Encima del portal hay un farol de gas, de llama libre, que parece una raja de melón chiquita. En la acera, un poco más abajo, una boca de riego, sin tapa, desborda su agua. Le doy un pisotón, ajustando la suela del zapato a la boca circular. El agua revienta en chispas que salpican las medias de mi tía y la ponen furiosa. Es una noche clara, con una luna de hoja de lata pulida que alumbra las calles de blanco y negro. En la calle del Arenal hay nuevos faroles de gas con mechero de camisa, y es como si toda la calle estuviera llena de luna. En nuestra calle, los antiguos faroles se ven en la acera blanca de luna como cerillas amarillentas; en la acera sin luna, como rincones temblorosos de luz.
Cuando llegamos a la esquina, Ángel deja de gritar sus periódicos con su voz ronca y se acerca a nosotros para dar las «buenas noches» a mis tíos, la gorra en la mano, al aire la cabeza apepinada de pelos largos y lacios, haciendo gestos de viejo.

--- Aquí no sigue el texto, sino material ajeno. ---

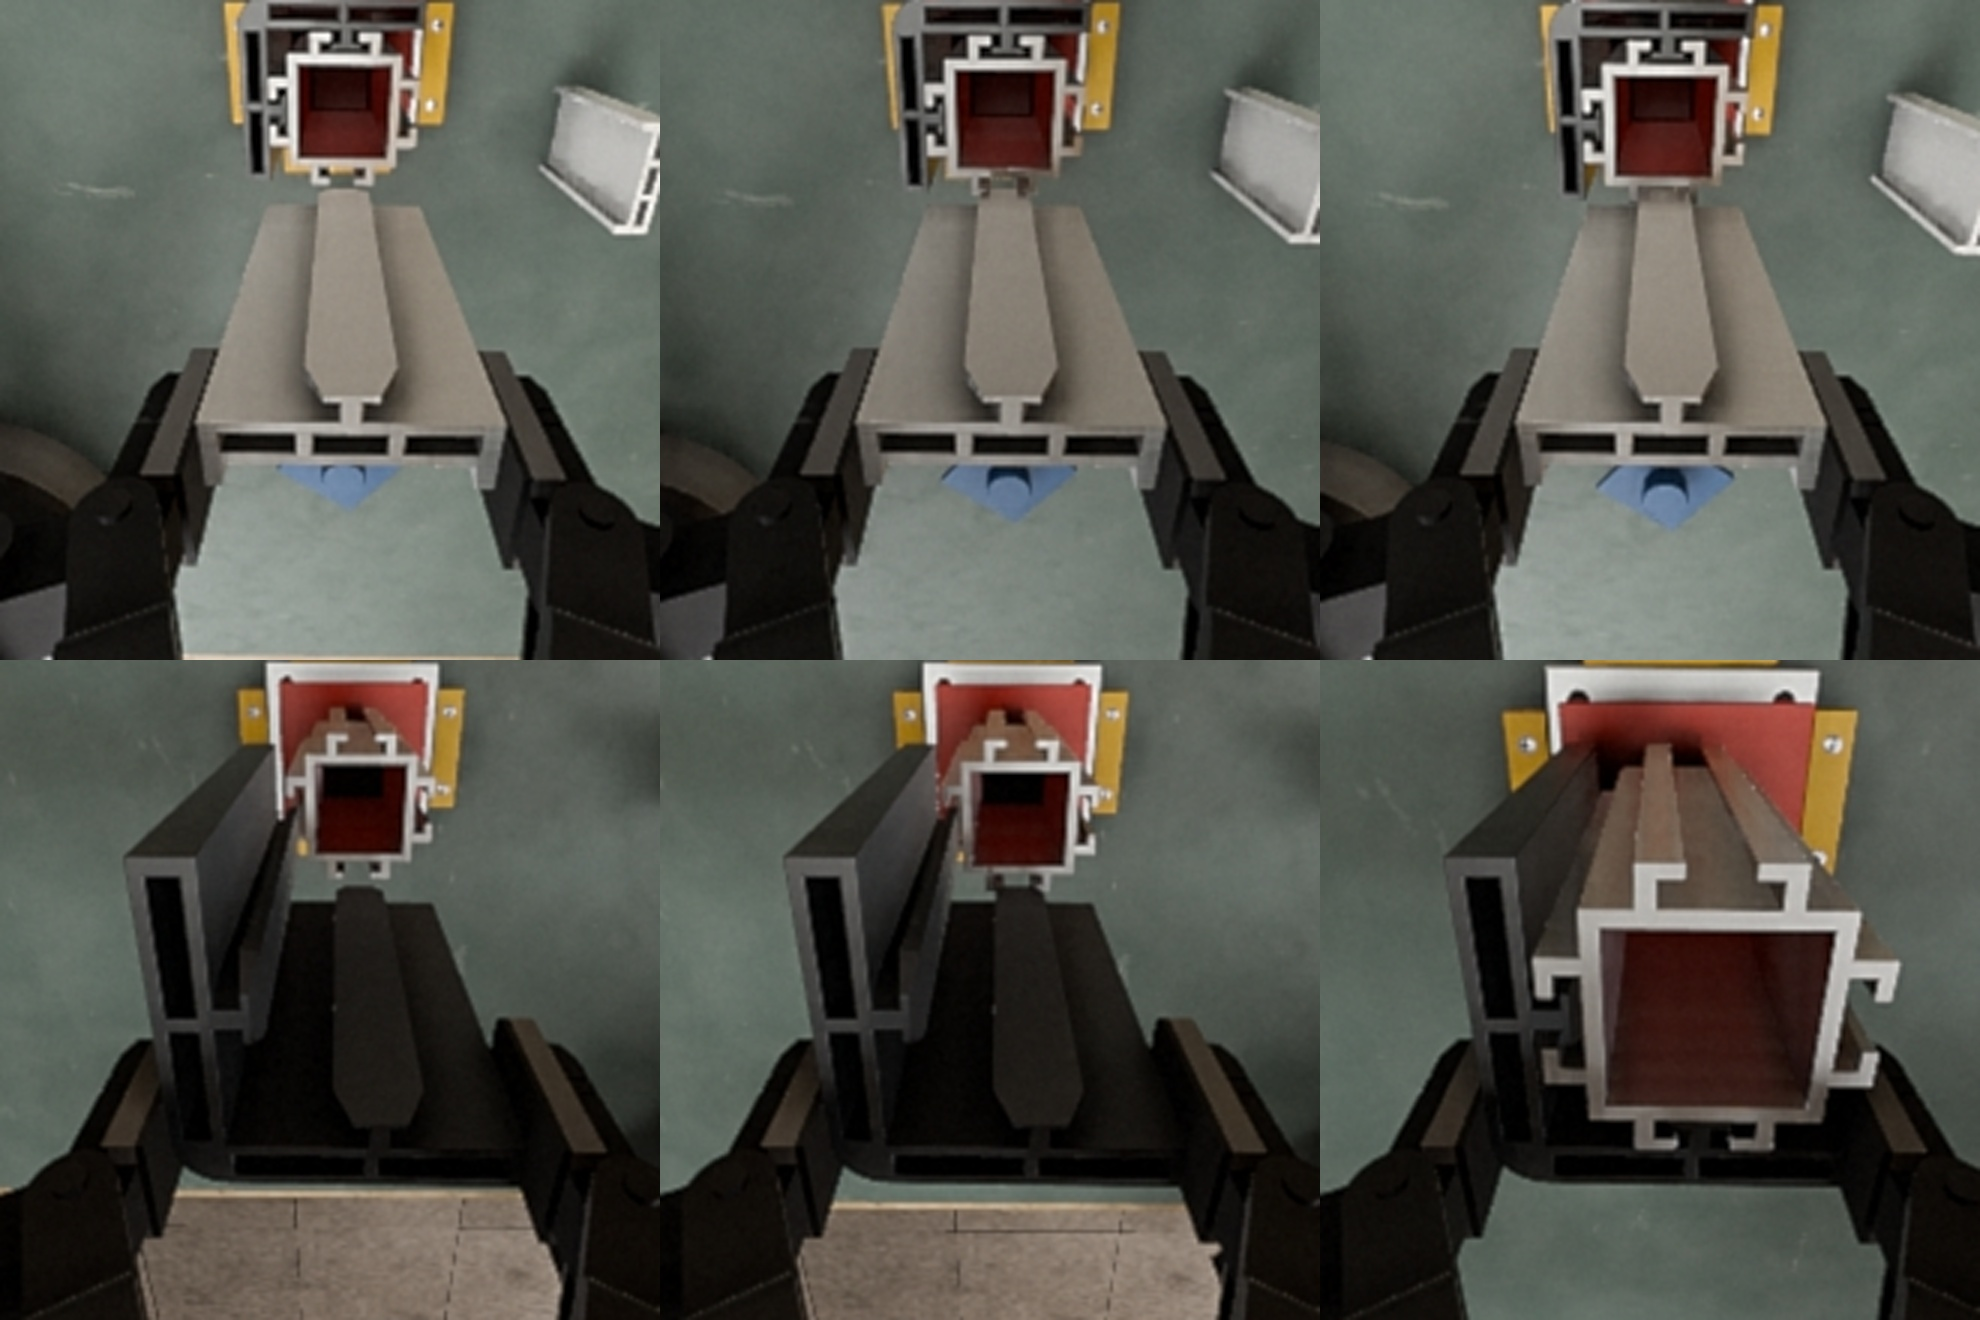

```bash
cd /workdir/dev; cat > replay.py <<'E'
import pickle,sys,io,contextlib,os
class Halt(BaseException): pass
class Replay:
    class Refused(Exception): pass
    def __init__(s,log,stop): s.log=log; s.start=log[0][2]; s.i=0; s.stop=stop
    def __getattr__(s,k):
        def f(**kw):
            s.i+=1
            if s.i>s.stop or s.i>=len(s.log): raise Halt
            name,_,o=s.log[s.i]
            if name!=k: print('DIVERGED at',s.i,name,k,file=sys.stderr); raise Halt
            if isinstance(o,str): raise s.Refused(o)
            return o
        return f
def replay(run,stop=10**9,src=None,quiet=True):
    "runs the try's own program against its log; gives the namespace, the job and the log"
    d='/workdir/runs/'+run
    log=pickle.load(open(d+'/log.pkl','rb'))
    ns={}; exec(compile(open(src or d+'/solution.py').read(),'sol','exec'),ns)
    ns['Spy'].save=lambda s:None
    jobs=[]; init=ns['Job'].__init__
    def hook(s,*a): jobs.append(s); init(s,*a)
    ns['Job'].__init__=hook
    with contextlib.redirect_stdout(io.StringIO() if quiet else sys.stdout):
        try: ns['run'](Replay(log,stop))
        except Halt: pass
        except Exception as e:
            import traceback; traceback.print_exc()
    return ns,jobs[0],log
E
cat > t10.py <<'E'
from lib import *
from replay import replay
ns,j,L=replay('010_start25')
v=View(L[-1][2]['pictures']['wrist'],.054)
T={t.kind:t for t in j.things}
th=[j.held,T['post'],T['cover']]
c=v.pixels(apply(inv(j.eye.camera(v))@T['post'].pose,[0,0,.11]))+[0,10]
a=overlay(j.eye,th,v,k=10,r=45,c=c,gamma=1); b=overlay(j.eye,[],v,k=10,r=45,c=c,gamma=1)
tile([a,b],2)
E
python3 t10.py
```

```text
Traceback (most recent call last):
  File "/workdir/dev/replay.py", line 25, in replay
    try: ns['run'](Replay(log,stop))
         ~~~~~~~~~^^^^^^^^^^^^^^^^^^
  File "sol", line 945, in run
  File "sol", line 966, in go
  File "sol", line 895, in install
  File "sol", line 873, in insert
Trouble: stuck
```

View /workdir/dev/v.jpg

Da el periódico a mi tío que, como siempre, le regala la perra chica de vuelta. Ángel y yo nos guiñamos los ojos: estamos de acuerdo en cómo y cuándo nos reuniremos para jugar.
A mi tía le irrita que juegue con Ángel, y a su madre le molesta durante las horas de venta, porque deja de vocear los periódicos. Nuestros mejores ratos son las noches que bajo al café antes de que salga el Heraldo. Cuando llega el periódico húmedo y oliente de la imprenta, ya he arrancado a mi tía el permiso de acompañar a Ángel, después de haberla llevado al último grado del mal humor. Mi tío termina la discusión diciéndole invariablemente: «Deja al chico que corra por ahí». Yo salgo corriendo, mientras ella le gruñe a mi tío todos sus temores de que me atropelle un coche o me pierda, y toda su repugnancia de que me vean con un chiquillo vendedor de periódicos, que, al fin y al cabo, es un chico de la calle, un golfo, que sabe Dios qué cosas me podrá enseñar.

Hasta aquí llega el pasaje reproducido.